Только один день передышки получили узники луцкой тюрьмы от пыток
Чуть-чуть отошла Паша за этот день. Нашла в себе силы написать записки товарищам. Еще раз подтвердила Ткаченко, что о нем ничего не известно, чтобы вел себя соответственно, не попался на провокацию. Другим товарищам тоже сообщила, что знают о них немцы, а что нет, как кому держаться на следствии.
И Фишер, и Шмидт вели себя с Савельевой довольно откровенно, и знала она многое. Бороться за свою жизнь могли, по ее мнению, почти все арестованные, способные выдержать пытки. В безнадежном положении находились только Дунаева, и схваченные на ее квартире с оружием Болдырев и Калинкин. Их принадлежность к партизанам была очевидной.
Дунаевой отрицать было нечего: она признала, что вела антифашистскую борьбу, но взяла всю ответственность на себя, сказала, что поддерживала связь с партизанами сама и никого к этому больше не привлекала. Ее зверски пытали, но Мария Ивановна твердо стояла на своем: «Виновата я одна, никто мне не помогал». Больше гестаповцы от нее ничего не добились.
Со второго января для Паши началась новая полоса мучений. Шмидт в тот день сидел за столом мрачный и хмурый — после новогодней ночи у него болела голова, мучила жажда, он то и дело прикладывался к графину с водой, глотал пирамидон.
— Будете говорить сегодня? — только и буркнул он, не глядя на Пашу.
— Нет…
Шмидт вышел из-за стола, снял мундир и повесил его на спинку стула. Закатал выше локтей рукава не очень свежей нижней рубашки. Потом звонком вызвал конвоира. Этого высокого рыжеватого солдата с всегда полусонным лицом Паша уже знала: кроме своих обязанностей охранника, он выполнял еще и функции помощника Шмидта.
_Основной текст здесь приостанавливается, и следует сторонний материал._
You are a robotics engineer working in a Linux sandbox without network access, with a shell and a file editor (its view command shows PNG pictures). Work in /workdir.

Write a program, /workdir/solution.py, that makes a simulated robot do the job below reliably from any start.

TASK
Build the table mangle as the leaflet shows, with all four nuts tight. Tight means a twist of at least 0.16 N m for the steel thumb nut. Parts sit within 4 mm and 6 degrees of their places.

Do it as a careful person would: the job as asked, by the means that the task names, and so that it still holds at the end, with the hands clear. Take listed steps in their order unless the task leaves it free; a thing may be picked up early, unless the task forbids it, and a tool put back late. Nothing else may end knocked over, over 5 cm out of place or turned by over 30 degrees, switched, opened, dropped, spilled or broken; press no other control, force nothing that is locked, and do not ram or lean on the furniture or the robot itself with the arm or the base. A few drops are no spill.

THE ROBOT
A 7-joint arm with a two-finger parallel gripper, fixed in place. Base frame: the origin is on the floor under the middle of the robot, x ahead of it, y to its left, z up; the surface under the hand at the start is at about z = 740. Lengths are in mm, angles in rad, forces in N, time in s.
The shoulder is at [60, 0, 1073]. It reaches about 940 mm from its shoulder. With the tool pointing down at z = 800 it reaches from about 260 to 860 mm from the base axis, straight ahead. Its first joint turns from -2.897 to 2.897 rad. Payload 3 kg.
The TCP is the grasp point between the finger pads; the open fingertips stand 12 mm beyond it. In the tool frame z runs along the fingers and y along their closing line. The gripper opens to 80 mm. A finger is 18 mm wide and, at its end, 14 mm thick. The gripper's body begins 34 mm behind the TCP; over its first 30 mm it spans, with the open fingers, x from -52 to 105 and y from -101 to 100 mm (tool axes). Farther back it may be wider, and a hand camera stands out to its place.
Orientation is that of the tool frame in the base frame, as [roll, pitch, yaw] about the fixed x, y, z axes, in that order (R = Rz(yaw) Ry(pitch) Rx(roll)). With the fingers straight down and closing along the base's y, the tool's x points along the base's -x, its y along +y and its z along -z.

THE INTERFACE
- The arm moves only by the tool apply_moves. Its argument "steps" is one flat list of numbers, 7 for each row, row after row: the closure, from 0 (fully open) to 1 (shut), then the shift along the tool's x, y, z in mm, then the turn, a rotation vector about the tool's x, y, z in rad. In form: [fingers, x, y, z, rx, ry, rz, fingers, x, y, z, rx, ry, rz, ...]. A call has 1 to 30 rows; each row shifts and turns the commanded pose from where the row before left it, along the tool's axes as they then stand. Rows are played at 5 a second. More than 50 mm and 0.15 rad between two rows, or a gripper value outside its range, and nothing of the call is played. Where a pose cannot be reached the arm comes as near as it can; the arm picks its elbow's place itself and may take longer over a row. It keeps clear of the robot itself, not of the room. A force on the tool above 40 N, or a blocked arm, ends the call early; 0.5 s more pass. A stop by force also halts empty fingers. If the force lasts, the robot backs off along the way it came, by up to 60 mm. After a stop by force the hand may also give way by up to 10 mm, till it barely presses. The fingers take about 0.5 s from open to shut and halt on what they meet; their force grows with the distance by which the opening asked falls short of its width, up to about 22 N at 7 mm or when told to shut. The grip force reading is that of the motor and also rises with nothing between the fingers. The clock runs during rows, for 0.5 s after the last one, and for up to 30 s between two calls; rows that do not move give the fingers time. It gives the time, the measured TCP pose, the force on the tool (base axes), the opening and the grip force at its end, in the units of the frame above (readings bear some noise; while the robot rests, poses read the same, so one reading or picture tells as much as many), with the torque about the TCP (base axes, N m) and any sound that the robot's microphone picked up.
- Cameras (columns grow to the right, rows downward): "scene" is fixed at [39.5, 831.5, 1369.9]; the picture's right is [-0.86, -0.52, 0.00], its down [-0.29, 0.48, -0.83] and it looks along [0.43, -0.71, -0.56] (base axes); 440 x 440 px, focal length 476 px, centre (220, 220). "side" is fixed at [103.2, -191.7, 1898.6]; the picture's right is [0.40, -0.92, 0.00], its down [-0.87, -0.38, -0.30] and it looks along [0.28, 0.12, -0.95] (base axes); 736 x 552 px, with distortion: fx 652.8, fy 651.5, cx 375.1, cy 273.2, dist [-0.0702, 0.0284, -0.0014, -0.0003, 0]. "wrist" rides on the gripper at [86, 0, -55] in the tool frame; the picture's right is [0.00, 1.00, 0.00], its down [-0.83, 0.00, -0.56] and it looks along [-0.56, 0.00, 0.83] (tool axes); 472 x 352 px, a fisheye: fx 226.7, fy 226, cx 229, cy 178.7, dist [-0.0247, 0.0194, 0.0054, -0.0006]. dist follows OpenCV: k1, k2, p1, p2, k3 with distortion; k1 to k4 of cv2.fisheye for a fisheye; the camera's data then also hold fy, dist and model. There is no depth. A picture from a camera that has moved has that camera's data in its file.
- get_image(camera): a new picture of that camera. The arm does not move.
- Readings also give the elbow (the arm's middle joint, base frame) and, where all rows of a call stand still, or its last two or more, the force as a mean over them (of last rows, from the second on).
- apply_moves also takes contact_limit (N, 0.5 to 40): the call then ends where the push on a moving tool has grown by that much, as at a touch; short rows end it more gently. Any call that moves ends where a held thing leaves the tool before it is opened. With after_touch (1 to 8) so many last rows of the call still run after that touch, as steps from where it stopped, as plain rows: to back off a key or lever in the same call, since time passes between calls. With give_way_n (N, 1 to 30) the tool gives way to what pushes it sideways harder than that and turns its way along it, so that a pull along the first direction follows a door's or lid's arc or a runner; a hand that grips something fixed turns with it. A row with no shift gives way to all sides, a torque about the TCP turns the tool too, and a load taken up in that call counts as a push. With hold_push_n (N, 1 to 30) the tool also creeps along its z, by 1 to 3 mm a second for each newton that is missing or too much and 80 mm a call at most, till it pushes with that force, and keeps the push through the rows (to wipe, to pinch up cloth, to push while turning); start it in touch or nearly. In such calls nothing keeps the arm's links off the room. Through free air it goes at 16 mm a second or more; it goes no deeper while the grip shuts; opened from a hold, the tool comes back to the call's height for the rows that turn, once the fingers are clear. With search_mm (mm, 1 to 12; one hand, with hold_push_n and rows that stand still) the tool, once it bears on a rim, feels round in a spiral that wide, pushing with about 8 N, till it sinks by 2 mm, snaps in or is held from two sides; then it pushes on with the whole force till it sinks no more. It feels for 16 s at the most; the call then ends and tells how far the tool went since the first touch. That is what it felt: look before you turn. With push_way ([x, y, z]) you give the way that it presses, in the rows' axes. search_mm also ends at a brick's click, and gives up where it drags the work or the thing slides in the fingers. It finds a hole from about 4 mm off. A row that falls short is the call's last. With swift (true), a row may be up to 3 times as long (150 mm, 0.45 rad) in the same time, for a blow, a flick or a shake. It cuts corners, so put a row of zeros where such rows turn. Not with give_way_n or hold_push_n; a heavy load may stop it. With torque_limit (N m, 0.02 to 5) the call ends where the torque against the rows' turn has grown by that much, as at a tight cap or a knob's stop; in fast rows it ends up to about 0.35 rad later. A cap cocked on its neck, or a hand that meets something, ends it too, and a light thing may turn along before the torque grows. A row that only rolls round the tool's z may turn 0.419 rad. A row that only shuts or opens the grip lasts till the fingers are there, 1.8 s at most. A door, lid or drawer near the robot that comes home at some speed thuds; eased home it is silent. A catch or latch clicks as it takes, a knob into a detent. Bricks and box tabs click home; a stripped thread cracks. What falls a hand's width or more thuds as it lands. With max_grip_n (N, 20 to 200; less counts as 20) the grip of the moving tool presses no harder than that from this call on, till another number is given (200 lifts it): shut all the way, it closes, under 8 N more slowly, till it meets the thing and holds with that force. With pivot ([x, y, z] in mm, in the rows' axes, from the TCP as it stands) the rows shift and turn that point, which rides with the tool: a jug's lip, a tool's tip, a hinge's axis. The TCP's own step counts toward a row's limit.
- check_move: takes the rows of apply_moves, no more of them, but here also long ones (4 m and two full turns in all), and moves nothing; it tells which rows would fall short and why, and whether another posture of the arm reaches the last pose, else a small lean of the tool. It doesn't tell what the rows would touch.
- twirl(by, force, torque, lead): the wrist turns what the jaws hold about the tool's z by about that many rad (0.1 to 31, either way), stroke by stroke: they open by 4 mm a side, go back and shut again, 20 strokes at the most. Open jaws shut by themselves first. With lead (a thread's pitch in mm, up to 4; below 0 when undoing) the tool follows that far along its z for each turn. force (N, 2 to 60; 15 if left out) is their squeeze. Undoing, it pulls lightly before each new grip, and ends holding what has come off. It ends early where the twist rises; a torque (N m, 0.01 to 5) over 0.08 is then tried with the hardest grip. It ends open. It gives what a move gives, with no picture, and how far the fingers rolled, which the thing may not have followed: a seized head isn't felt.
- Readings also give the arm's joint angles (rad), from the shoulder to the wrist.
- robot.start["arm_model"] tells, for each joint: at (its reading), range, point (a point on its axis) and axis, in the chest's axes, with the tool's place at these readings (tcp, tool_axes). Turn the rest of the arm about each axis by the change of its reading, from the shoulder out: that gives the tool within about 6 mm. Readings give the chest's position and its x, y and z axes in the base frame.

— Качалку, — приказал лейтенант.
Лениво, словно нехотя, солдат достал из-под лавки длинную прочную веревку и, встав на табурет, с третьей, или четвертой попытки перебросил конец ее через блок, ввинченный в потолок. Длинный конец замотал на крюк в стене. Потом все так же вяло подошел к Паше и жестом велел ей раздеться. Вдвоем со Шмидтом они связали Паше одним узлом за спиной кисти и ступни, а в узел пропустили свободный конец веревки. Потом рыжеватый солдат освободил с крюка длинный конец и потянул на себя.
Савельева выдержала качалку. И первую, и вторую, и пятую. Она выдержала все. Не обронила ни слова. И когда еще надеялась на спасение, и когда поняла, что впереди только смерть. И лишь тогда, истерзанная, но несломленная, нацарапала на стене камеры номер четырнадцать луцкой тюрьмы:
«Приближается черная, страшная минута! Все тело изувечено — ни рук, ни ног. Но умираю молча. Как хотелось жить! Во имя жизни будущих после нас людей, во имя тебя, Родина, уходим мы… Расцветай, будь прекрасна, родимая, и прощай. Твоя Паша».
Паша Савельева умерла утром 12 января 1944 года во дворе луцкой тюрьмы.
Ее не расстреляли.
Ее не повесили.
На штабеле березовых поленьев, облитых бензином, ее сожгли заживо.